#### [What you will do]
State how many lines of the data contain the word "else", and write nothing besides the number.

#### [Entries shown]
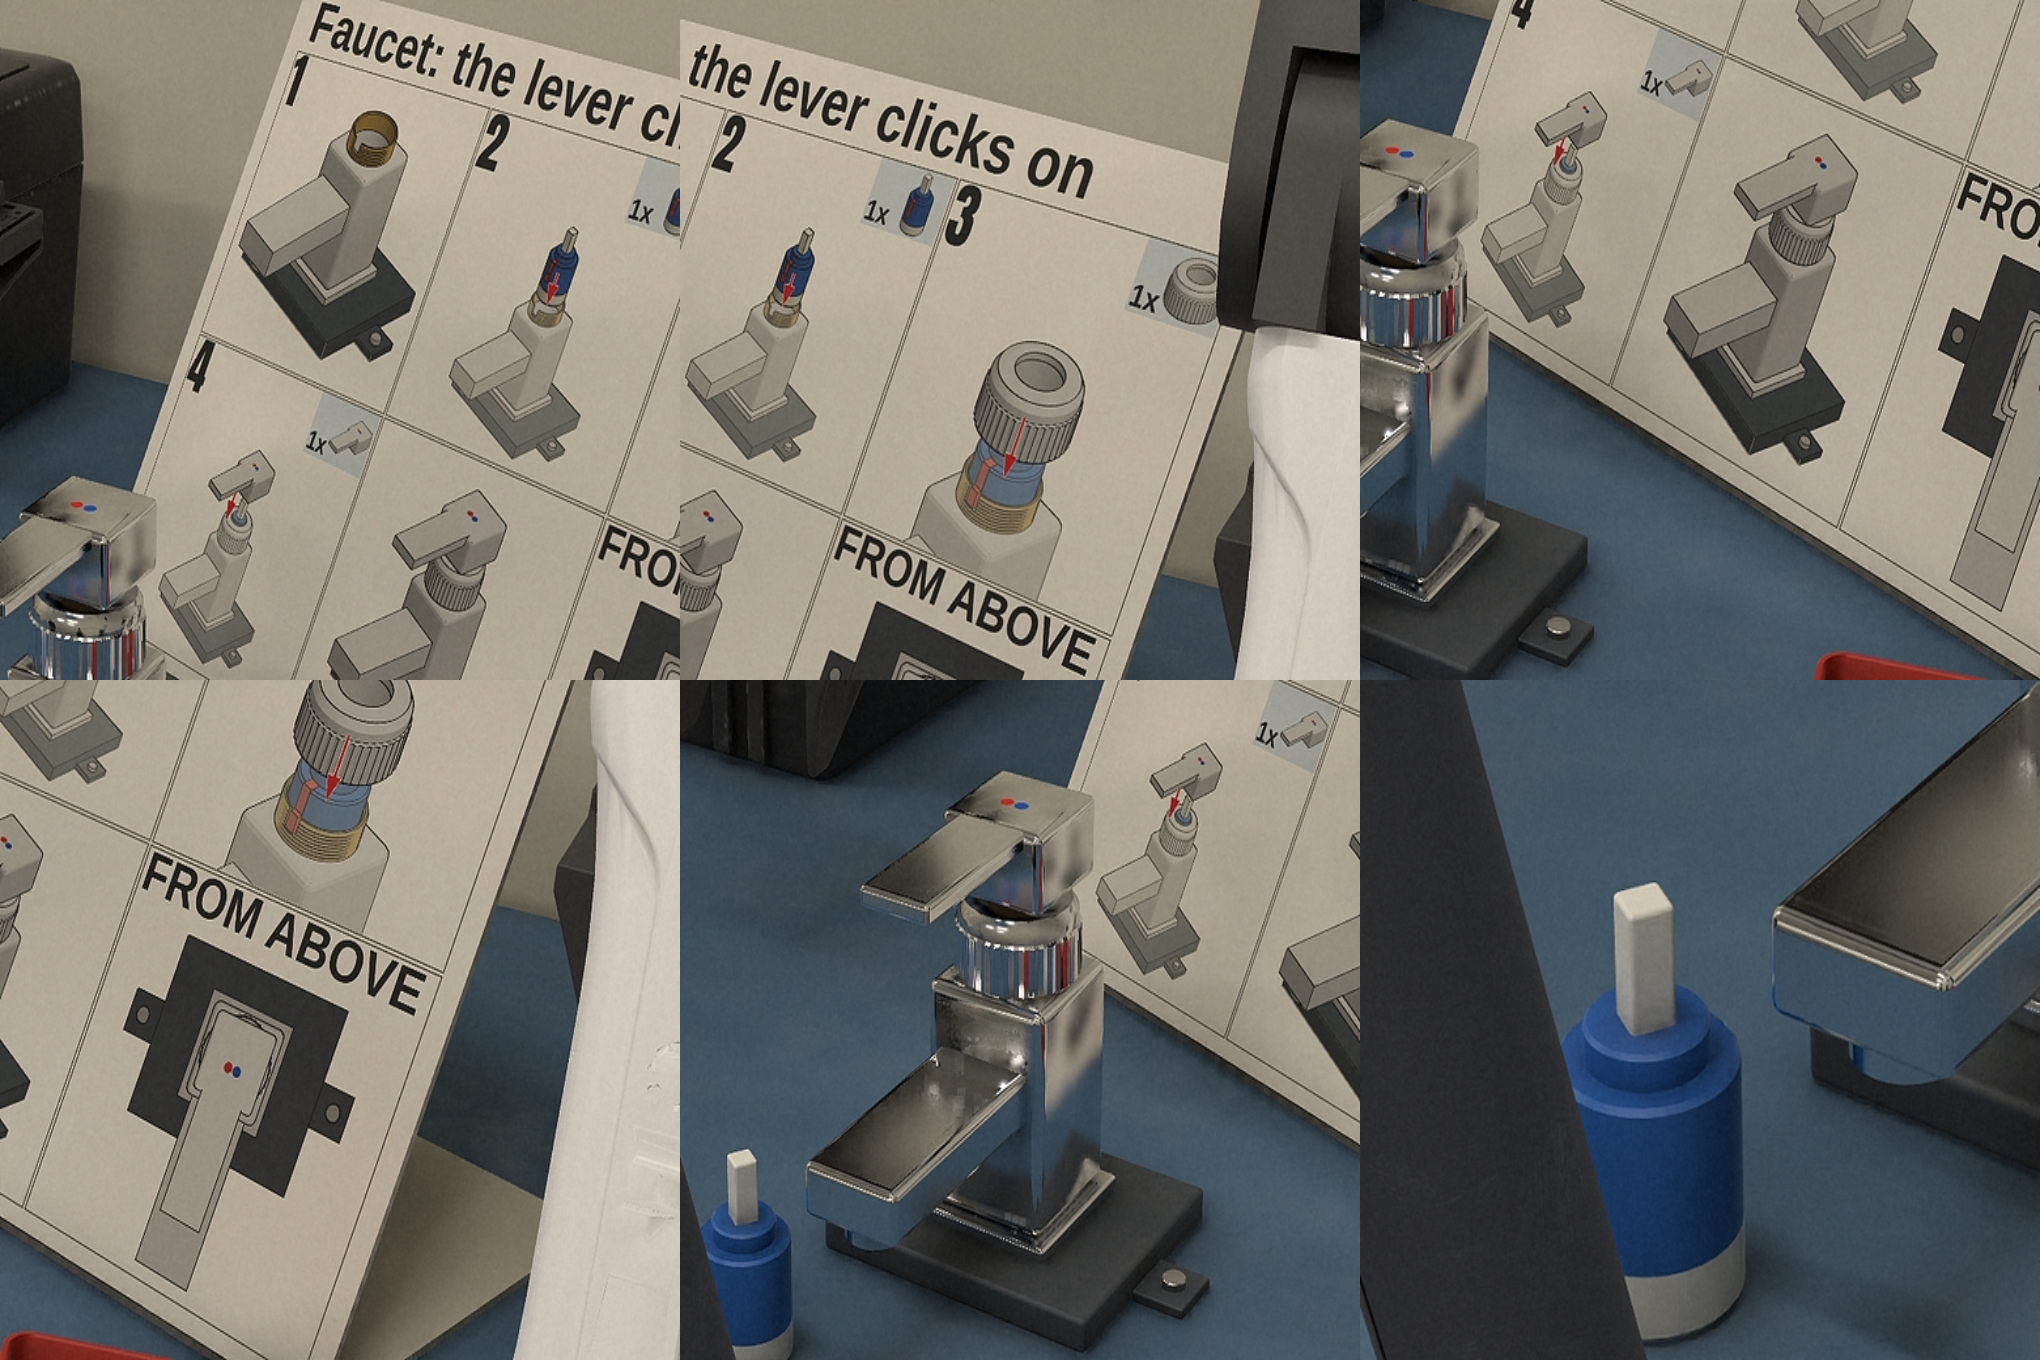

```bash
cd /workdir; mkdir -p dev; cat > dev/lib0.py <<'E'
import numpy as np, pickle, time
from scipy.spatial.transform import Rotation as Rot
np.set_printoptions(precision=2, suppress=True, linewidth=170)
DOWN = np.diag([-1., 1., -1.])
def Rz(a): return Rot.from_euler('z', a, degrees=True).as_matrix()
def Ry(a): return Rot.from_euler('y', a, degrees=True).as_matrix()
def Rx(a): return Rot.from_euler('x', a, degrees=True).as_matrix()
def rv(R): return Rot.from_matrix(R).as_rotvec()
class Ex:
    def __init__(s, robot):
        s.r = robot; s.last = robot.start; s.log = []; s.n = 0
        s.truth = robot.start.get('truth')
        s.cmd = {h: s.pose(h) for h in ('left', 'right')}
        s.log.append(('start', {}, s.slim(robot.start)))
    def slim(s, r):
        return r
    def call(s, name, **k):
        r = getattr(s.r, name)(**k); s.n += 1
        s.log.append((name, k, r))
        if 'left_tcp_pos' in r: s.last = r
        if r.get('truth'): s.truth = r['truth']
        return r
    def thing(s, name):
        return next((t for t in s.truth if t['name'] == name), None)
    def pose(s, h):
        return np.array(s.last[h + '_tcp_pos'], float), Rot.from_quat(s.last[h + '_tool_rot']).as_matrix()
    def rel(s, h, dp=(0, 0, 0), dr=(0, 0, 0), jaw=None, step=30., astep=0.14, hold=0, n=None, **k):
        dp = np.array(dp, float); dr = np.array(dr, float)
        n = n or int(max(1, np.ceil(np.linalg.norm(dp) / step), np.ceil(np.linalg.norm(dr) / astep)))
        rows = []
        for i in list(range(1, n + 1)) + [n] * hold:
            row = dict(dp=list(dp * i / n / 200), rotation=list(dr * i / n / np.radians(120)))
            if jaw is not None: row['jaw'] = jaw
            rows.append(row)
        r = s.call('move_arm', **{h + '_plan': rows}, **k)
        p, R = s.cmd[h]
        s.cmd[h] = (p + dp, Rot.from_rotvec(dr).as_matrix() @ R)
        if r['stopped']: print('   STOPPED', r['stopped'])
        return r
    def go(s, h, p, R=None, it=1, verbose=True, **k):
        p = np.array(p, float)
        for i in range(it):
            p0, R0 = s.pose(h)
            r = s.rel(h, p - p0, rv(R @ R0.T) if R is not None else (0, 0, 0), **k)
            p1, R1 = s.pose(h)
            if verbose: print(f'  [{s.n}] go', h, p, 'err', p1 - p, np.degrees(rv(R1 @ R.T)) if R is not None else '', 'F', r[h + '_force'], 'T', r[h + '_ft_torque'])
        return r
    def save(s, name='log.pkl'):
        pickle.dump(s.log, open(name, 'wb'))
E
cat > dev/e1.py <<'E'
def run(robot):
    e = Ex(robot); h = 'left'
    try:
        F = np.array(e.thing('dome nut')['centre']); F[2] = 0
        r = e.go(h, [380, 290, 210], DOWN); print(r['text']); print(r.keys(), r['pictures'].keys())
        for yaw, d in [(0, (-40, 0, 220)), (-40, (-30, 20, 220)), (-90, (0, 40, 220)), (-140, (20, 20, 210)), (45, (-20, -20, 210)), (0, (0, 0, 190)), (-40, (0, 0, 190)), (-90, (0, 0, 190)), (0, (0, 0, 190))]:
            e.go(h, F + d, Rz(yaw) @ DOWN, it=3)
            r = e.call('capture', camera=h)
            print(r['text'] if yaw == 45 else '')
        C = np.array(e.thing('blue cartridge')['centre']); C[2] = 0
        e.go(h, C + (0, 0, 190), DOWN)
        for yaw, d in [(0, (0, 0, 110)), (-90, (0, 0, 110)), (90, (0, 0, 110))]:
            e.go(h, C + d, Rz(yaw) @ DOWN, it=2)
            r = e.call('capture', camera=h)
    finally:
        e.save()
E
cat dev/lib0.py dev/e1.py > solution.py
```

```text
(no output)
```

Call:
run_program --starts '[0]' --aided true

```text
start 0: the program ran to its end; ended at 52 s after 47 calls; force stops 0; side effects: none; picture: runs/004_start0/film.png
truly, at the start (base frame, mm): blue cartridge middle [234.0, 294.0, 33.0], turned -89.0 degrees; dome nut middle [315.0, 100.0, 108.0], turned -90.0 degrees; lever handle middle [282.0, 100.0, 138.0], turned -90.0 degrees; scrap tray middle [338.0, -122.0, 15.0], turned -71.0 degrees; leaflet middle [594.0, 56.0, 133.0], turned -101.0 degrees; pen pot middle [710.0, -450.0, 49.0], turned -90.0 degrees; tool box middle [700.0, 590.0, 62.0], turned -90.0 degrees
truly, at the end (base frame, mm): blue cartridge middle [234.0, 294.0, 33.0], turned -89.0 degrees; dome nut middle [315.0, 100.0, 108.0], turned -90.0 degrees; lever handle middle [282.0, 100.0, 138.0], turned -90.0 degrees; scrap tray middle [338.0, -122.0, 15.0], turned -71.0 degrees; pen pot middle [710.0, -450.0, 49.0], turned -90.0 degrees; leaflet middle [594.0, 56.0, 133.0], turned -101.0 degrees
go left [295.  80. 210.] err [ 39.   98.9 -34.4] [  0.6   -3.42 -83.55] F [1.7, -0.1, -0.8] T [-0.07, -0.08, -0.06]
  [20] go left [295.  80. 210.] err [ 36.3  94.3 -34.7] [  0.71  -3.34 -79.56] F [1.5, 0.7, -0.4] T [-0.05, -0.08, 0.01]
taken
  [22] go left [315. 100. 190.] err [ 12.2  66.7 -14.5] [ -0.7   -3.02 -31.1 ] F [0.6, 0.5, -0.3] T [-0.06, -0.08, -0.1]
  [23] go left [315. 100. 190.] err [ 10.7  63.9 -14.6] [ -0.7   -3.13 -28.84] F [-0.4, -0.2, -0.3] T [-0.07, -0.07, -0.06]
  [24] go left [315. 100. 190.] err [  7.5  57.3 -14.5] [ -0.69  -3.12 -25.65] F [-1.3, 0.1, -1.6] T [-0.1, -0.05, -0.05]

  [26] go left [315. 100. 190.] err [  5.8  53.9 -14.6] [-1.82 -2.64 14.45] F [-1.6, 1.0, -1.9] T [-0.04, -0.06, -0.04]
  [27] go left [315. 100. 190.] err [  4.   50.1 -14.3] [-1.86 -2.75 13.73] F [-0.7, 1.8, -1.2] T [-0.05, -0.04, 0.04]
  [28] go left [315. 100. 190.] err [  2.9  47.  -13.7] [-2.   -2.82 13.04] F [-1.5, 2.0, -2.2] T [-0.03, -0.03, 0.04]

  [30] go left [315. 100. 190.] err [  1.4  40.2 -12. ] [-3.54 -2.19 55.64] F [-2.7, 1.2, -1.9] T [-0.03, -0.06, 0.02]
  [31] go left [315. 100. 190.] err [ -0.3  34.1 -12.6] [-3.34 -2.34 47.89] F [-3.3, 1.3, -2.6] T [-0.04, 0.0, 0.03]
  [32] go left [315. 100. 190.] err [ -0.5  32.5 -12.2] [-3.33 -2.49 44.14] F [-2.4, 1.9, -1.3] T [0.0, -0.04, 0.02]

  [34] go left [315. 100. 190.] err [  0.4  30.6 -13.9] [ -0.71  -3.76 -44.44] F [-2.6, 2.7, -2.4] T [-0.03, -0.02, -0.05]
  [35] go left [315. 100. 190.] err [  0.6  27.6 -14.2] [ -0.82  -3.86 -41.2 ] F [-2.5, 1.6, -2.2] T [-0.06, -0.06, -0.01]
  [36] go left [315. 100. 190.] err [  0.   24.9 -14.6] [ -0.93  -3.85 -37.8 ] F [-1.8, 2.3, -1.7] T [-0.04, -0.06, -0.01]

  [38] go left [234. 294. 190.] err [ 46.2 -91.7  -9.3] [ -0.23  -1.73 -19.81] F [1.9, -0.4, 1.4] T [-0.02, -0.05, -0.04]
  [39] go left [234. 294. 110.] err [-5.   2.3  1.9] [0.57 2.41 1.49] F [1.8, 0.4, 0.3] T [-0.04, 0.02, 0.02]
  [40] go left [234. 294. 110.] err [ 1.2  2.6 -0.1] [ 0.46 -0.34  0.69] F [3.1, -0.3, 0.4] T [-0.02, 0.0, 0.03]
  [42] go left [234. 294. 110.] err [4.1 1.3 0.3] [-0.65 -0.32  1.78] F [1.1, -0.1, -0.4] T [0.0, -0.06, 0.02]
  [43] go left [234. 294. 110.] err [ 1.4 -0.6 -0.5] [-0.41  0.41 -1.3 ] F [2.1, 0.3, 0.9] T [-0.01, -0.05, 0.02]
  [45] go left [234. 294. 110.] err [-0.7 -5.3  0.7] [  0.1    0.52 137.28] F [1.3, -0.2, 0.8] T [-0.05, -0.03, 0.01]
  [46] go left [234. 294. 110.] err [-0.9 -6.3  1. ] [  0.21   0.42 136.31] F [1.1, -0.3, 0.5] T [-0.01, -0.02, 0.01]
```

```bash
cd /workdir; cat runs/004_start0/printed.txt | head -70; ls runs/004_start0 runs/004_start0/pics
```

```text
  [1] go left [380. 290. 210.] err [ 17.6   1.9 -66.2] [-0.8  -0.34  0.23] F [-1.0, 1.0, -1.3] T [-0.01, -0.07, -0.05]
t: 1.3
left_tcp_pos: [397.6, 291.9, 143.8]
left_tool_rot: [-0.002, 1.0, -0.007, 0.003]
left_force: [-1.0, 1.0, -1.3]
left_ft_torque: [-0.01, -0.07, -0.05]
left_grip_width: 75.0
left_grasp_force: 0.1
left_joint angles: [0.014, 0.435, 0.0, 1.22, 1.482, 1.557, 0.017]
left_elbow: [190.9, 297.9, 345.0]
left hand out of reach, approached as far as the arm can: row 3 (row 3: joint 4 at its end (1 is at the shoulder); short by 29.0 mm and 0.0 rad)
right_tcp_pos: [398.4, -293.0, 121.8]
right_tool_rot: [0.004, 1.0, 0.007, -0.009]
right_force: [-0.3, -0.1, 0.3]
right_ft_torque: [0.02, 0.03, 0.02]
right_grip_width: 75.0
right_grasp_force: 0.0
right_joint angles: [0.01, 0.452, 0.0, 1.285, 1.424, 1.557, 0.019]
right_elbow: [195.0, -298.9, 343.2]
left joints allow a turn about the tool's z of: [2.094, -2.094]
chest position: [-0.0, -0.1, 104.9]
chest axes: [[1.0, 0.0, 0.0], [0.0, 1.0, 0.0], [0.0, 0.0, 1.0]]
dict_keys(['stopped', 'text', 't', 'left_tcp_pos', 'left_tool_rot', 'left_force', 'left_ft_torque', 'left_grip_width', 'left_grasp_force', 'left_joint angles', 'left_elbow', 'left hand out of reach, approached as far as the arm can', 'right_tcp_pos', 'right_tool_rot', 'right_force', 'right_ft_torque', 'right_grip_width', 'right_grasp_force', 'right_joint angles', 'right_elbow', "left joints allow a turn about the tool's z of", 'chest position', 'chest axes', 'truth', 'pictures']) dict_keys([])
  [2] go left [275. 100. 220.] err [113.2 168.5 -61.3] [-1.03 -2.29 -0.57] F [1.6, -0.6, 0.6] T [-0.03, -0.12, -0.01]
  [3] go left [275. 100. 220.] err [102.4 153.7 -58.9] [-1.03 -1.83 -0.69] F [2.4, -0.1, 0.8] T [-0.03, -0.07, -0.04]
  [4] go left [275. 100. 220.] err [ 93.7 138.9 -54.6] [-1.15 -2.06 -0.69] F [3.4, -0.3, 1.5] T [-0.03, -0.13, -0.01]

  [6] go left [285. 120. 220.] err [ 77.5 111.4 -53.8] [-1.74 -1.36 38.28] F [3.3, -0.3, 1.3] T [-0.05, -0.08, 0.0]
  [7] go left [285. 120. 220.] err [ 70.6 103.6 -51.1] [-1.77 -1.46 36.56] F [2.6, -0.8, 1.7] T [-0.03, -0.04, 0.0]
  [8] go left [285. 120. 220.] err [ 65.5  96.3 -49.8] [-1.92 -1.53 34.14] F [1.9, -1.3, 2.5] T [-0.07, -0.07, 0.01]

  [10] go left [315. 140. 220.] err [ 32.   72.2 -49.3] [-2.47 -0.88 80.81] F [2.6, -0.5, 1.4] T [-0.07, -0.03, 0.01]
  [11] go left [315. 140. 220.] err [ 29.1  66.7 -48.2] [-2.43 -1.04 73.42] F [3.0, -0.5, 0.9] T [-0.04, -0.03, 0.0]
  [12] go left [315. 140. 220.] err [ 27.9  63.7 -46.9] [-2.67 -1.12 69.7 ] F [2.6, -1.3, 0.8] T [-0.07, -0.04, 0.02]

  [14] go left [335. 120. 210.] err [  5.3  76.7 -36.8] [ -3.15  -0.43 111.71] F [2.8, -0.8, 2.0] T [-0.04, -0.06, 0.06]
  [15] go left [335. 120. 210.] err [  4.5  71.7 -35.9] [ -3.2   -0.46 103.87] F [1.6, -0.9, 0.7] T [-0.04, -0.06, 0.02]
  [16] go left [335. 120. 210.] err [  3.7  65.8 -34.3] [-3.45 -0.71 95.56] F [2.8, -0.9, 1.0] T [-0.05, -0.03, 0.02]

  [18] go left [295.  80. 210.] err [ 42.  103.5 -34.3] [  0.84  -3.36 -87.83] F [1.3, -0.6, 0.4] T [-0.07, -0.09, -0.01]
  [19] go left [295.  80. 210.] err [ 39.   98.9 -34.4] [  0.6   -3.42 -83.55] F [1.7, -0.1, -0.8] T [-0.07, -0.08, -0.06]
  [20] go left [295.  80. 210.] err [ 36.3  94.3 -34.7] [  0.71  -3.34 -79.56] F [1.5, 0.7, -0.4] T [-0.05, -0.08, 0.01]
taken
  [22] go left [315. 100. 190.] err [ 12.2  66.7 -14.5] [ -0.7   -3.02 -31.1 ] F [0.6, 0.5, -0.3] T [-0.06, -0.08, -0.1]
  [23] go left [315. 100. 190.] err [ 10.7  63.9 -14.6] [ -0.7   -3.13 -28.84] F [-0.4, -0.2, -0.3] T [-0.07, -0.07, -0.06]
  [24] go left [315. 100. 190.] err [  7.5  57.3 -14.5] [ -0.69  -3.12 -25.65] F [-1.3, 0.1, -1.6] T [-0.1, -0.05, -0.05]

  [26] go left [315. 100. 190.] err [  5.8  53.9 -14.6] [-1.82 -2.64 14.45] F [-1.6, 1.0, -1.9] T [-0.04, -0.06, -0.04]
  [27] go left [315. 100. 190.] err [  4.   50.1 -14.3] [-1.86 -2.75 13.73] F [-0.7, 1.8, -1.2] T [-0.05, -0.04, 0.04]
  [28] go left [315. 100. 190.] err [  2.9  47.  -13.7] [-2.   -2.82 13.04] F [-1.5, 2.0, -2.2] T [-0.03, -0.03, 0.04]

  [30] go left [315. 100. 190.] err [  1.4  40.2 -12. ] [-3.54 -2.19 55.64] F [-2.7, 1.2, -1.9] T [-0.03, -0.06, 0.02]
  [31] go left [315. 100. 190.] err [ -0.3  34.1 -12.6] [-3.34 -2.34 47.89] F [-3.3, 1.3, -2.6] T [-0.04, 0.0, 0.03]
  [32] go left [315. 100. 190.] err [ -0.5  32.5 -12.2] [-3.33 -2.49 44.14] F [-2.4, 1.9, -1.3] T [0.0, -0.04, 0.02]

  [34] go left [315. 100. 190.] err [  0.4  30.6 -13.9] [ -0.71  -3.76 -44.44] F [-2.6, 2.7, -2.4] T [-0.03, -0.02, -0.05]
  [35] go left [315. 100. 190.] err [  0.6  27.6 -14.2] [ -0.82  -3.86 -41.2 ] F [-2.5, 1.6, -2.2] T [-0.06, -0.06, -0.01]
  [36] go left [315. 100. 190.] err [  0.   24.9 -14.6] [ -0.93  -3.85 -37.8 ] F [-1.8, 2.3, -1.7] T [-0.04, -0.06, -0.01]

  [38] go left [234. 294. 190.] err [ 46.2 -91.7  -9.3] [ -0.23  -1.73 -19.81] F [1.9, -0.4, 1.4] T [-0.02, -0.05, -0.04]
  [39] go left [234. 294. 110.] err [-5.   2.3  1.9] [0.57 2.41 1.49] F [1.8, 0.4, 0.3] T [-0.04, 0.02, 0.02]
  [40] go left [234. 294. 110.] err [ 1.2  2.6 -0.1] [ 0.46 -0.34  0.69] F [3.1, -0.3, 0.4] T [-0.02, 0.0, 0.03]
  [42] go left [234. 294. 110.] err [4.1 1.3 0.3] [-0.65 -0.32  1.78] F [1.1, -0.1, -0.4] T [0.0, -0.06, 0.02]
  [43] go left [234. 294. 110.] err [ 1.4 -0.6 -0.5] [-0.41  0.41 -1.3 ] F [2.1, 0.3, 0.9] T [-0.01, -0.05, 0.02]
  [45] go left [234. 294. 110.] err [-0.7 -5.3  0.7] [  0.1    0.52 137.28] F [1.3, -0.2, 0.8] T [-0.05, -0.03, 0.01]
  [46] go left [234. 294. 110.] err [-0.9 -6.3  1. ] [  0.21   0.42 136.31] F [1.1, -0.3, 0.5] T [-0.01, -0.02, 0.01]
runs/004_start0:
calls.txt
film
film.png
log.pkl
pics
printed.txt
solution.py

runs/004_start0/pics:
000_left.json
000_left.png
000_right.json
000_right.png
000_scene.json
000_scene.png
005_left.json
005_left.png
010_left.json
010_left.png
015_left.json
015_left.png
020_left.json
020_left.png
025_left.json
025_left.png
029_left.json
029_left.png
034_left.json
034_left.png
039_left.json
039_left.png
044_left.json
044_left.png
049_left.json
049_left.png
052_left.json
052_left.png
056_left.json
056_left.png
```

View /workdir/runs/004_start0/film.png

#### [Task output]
3